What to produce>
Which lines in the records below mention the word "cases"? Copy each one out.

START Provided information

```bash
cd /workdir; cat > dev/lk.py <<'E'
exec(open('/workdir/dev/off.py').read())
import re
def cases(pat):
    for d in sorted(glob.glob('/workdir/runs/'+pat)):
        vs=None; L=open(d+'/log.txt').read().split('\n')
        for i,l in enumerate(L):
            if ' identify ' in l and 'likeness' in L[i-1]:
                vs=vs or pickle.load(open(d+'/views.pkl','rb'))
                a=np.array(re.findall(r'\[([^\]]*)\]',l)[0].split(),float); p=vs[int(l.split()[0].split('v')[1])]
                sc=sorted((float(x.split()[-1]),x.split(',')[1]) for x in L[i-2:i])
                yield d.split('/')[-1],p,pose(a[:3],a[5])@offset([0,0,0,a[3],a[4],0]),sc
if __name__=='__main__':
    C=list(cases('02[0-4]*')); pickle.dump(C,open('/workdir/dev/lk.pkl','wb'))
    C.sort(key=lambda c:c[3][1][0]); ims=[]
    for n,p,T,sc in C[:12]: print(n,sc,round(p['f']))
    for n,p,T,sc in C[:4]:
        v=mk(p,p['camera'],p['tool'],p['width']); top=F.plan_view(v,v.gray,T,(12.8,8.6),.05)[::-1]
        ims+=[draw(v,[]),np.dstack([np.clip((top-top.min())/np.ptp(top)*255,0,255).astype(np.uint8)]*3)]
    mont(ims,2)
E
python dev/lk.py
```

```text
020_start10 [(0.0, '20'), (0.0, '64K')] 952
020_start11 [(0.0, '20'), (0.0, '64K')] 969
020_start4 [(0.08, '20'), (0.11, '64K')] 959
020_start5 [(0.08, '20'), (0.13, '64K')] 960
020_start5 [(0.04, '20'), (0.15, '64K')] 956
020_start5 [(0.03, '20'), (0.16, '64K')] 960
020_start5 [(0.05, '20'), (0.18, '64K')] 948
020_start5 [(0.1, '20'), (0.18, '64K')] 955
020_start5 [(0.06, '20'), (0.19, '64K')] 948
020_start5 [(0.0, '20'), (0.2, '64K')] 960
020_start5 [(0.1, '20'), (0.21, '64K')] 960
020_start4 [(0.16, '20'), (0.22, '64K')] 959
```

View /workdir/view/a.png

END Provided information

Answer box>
def cases(pat):
    C=list(cases('02[0-4]*')); pickle.dump(C,open('/workdir/dev/lk.pkl','wb'))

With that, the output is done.